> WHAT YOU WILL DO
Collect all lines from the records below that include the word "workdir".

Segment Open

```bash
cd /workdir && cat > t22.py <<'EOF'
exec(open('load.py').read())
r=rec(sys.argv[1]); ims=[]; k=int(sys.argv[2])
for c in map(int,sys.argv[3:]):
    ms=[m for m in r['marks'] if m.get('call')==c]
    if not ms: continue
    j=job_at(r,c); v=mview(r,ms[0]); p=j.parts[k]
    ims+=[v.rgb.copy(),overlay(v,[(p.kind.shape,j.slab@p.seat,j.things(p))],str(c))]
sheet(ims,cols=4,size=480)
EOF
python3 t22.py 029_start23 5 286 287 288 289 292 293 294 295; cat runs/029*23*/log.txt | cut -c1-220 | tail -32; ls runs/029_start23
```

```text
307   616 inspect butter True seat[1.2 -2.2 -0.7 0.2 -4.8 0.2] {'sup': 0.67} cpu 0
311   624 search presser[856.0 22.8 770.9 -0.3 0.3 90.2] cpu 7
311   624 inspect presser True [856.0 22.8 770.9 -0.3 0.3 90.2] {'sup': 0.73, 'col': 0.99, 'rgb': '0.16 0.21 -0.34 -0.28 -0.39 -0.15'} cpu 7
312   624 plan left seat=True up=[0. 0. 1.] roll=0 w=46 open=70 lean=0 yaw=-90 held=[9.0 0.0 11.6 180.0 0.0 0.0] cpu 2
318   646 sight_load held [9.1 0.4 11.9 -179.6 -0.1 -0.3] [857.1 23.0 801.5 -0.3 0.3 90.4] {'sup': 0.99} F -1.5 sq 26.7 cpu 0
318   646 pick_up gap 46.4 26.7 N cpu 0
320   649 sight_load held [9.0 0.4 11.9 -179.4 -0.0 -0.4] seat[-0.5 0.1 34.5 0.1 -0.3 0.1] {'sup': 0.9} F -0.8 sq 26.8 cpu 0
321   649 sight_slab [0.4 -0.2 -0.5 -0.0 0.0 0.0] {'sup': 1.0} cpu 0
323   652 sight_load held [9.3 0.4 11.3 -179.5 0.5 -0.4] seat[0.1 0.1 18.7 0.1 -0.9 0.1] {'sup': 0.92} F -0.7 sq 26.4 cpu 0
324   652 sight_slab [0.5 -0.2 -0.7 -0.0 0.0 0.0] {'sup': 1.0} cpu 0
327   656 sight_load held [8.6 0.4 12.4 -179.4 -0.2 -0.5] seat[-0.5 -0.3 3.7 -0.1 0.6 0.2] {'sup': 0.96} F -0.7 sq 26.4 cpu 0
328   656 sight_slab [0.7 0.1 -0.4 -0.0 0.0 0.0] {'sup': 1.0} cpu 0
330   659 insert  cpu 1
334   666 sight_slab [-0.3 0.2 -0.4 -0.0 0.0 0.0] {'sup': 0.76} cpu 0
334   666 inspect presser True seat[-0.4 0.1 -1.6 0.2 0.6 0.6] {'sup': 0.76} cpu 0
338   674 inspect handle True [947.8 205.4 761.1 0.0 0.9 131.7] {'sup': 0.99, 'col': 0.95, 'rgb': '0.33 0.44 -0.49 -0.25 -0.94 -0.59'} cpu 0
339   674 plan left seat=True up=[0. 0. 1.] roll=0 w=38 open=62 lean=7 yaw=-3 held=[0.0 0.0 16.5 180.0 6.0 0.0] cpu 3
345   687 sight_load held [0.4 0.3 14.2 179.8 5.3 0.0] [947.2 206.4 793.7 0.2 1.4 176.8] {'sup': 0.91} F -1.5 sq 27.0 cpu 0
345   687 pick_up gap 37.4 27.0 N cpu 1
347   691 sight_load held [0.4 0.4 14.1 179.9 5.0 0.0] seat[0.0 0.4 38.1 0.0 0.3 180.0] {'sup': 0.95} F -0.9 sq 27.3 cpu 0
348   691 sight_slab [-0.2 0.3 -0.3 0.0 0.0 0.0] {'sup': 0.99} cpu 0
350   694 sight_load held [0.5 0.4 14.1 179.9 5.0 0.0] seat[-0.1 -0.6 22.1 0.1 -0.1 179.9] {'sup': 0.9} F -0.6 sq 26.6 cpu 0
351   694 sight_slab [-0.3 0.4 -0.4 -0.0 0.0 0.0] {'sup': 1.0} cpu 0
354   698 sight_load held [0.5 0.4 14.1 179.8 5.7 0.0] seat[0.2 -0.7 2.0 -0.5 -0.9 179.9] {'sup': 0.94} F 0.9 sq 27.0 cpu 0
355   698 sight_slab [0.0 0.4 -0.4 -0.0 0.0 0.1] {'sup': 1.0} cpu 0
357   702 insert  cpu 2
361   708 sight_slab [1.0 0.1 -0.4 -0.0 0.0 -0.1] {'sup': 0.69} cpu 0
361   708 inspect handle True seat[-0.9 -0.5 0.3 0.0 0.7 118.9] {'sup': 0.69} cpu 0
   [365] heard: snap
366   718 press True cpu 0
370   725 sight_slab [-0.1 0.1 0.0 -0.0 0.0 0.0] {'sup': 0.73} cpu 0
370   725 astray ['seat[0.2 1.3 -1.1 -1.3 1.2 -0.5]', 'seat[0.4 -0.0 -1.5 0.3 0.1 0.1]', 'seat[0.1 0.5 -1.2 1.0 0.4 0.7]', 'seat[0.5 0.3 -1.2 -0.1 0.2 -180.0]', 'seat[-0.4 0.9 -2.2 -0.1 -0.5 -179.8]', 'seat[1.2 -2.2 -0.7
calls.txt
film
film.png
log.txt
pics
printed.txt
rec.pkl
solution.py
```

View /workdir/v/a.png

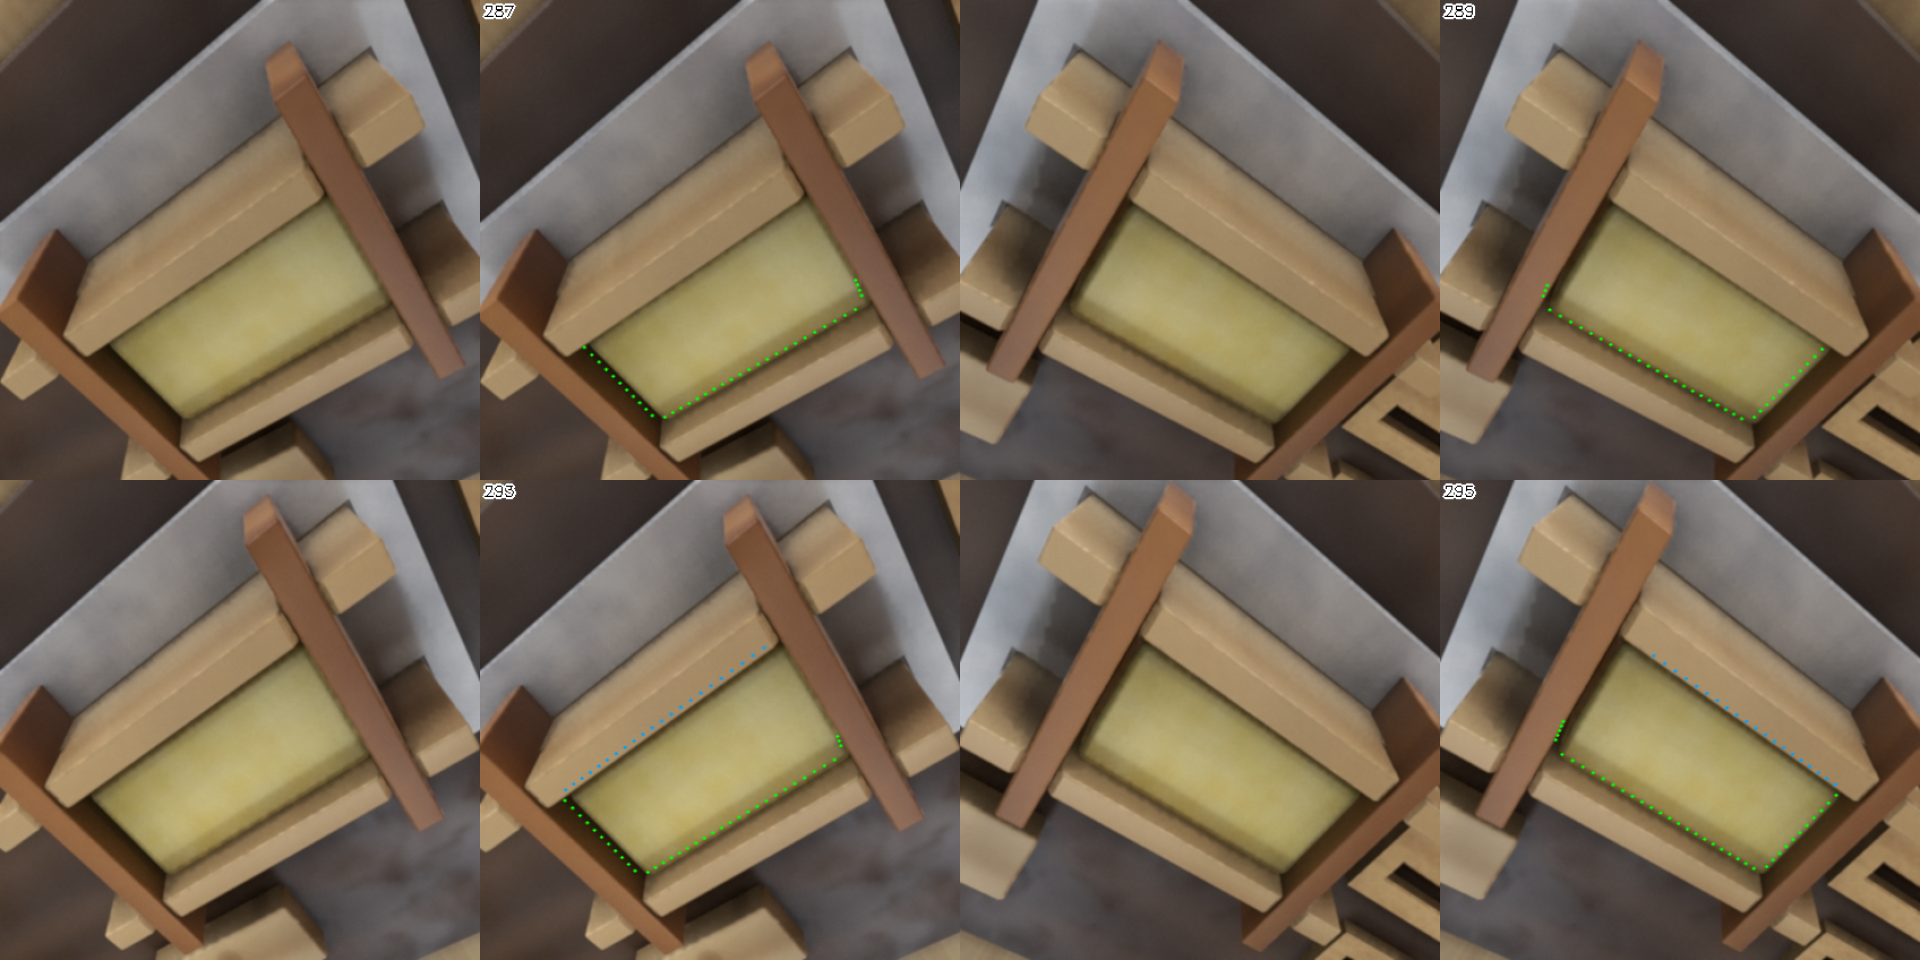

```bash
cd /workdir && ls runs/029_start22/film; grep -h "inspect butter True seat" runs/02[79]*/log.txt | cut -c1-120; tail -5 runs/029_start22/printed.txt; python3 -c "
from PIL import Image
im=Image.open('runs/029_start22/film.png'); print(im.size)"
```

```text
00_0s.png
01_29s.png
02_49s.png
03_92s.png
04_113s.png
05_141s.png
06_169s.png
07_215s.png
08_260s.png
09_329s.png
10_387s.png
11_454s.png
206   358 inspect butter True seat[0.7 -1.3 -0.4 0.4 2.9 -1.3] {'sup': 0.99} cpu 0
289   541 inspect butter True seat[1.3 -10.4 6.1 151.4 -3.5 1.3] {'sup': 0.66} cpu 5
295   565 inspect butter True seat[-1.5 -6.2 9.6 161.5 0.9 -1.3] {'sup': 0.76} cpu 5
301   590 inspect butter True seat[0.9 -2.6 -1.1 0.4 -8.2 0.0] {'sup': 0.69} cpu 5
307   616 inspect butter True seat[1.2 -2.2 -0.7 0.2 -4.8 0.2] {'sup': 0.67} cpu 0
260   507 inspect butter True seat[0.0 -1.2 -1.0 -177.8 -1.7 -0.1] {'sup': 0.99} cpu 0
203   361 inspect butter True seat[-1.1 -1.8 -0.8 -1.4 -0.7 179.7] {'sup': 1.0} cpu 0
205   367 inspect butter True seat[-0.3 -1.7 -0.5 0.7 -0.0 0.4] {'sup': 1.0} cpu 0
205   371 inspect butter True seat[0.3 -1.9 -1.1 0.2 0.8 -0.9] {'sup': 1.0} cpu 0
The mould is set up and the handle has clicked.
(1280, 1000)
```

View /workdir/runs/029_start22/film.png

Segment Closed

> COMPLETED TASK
cd /workdir && cat > t22.py <<'EOF'
View /workdir/v/a.png
cd /workdir && ls runs/029_start22/film; grep -h "inspect butter True seat" runs/02[79]*/log.txt | cut -c1-120; tail -5 runs/029_start22/printed.txt; python3 -c "
View /workdir/runs/029_start22/film.png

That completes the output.